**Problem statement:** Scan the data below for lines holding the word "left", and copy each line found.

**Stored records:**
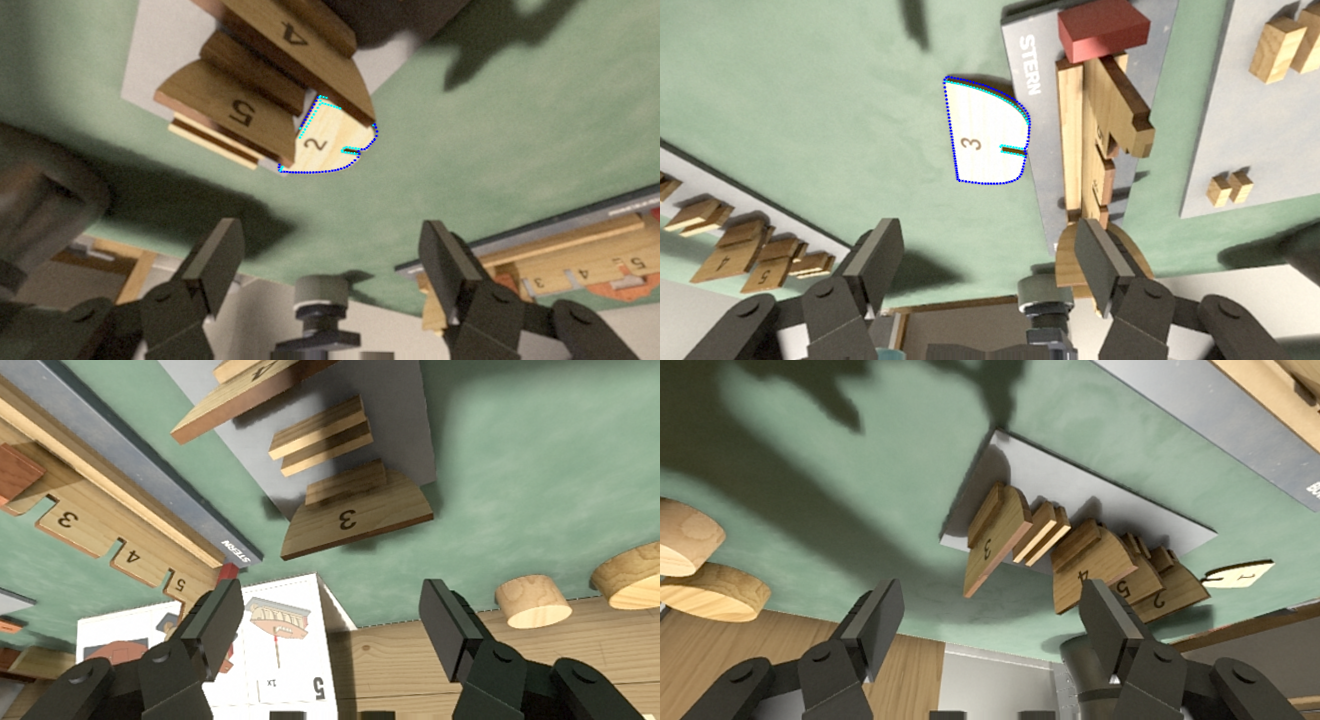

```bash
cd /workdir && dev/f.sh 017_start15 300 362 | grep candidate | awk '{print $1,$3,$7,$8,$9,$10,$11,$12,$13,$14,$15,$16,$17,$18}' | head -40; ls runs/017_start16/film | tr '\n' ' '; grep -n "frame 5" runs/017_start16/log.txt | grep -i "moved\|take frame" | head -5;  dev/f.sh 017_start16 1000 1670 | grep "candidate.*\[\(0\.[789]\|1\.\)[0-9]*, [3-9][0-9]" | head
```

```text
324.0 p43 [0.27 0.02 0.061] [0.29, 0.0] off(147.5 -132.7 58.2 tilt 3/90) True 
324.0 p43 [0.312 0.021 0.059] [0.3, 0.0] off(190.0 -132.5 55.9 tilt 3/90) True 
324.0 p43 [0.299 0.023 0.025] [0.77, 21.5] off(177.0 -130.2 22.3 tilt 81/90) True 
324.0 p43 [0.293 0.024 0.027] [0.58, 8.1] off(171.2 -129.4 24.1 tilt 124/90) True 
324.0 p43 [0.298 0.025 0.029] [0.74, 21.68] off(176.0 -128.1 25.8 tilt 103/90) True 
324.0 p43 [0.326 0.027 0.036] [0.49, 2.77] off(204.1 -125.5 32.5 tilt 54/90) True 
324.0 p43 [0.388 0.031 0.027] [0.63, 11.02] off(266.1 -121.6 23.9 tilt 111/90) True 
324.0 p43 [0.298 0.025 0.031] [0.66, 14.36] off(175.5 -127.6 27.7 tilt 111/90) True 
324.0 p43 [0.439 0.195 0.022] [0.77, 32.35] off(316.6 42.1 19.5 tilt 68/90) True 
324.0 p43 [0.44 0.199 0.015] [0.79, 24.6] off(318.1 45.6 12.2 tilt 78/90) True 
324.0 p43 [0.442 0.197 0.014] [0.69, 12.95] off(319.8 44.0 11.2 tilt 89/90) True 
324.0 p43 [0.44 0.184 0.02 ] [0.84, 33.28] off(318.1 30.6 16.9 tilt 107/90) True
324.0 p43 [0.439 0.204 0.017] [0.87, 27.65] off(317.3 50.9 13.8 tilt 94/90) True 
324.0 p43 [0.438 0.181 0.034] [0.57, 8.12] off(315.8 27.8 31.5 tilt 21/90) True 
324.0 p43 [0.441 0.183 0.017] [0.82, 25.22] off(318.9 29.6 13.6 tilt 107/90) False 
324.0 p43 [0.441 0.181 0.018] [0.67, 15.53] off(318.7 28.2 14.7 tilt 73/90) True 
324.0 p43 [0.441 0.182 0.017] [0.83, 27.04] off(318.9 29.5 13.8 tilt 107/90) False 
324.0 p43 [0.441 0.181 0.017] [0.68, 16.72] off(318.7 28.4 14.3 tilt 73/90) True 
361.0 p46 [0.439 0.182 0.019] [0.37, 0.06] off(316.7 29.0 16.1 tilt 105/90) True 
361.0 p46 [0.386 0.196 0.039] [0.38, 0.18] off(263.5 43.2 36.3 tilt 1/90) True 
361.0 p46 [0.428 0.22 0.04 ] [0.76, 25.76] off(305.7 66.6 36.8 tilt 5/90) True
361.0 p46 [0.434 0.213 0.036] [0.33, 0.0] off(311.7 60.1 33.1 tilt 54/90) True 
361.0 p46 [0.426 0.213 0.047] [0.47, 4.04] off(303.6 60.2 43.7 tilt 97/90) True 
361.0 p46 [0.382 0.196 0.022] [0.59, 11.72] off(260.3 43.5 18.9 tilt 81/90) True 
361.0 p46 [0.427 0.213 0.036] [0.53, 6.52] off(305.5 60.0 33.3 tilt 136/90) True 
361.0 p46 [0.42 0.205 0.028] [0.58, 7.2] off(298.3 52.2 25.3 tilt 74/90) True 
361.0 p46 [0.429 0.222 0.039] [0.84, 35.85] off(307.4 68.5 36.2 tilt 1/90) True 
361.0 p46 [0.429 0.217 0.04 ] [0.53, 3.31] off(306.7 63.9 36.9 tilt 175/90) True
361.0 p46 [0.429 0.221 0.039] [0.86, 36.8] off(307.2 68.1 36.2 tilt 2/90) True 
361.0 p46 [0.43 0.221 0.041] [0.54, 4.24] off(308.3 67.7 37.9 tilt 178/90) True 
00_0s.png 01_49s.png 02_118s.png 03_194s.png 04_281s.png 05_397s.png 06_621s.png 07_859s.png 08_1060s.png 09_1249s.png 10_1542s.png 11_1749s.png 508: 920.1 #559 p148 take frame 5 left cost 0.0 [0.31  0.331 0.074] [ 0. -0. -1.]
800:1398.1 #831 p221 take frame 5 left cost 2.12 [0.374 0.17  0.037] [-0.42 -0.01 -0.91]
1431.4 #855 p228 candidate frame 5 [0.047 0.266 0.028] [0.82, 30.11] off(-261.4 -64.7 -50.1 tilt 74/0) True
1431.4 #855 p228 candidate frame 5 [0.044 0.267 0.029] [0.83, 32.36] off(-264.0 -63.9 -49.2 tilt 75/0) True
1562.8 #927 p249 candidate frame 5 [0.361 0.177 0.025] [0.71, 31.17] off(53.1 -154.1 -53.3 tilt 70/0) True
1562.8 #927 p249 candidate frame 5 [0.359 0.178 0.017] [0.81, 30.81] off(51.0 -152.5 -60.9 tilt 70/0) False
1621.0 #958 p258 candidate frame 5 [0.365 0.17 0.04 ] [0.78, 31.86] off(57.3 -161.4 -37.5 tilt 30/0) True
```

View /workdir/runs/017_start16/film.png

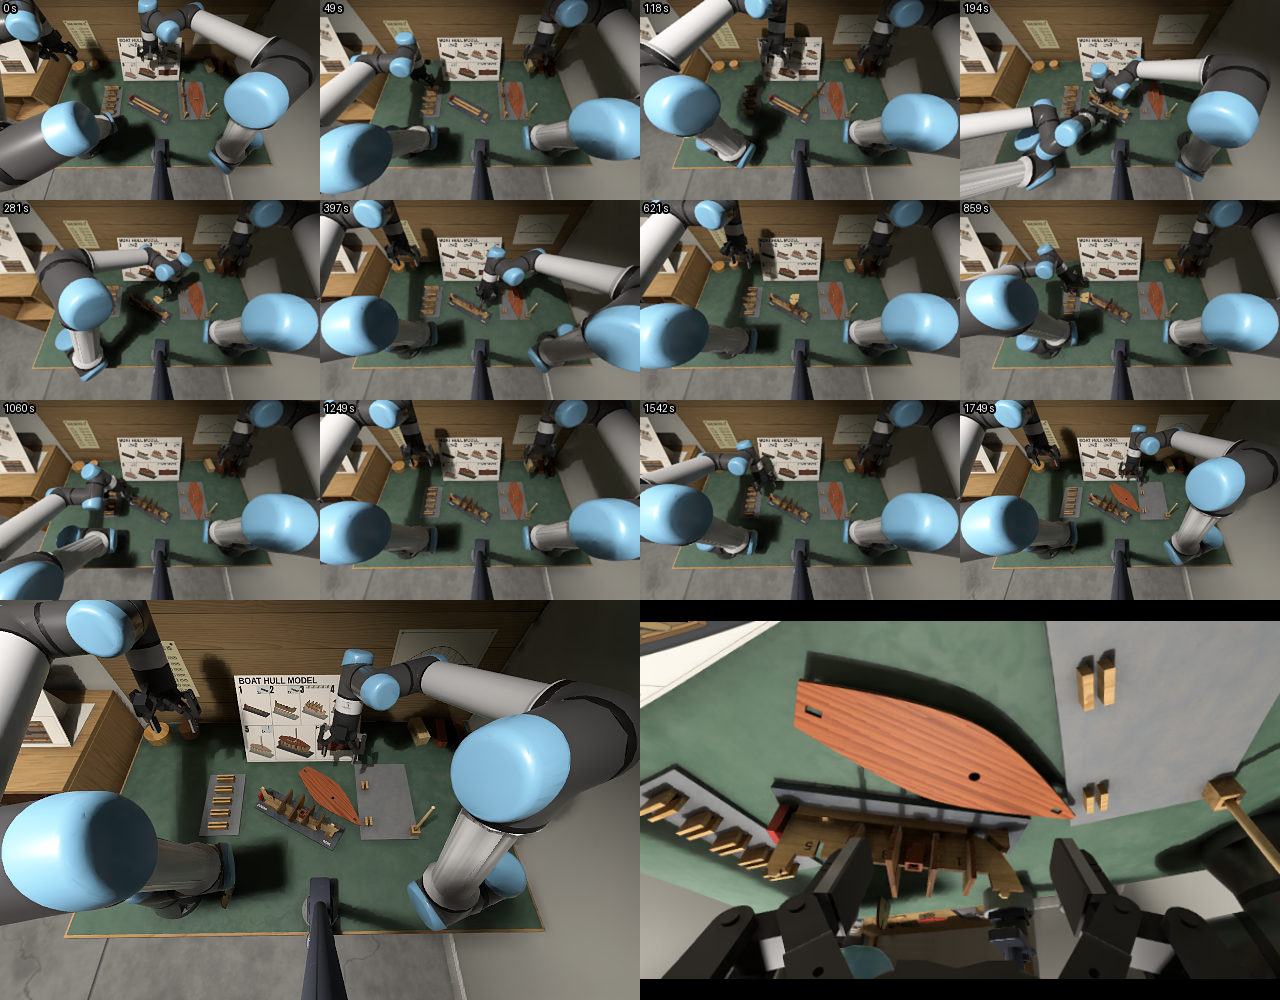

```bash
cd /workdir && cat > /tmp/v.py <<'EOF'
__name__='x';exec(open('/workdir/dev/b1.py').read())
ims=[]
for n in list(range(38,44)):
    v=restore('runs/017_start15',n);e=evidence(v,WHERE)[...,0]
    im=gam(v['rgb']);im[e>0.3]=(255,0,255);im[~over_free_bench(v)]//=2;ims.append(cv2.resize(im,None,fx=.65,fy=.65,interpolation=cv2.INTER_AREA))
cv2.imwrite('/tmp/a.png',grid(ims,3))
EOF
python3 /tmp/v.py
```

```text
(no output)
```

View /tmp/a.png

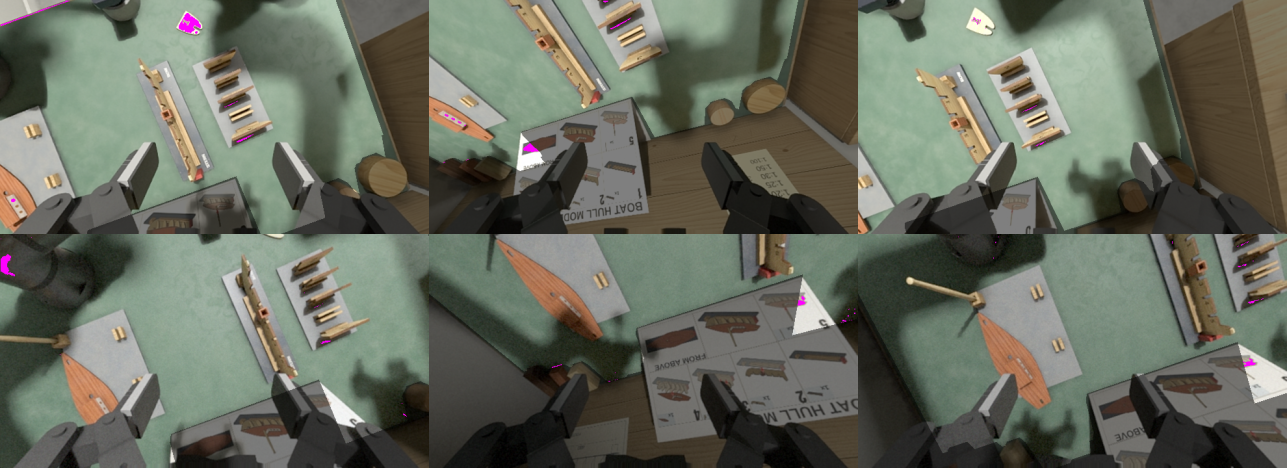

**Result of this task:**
00_0s.png 01_49s.png 02_118s.png 03_194s.png 04_281s.png 05_397s.png 06_621s.png 07_859s.png 08_1060s.png 09_1249s.png 10_1542s.png 11_1749s.png 508: 920.1 #559 p148 take frame 5 left cost 0.0 [0.31  0.331 0.074] [ 0. -0. -1.]
800:1398.1 #831 p221 take frame 5 left cost 2.12 [0.374 0.17  0.037] [-0.42 -0.01 -0.91]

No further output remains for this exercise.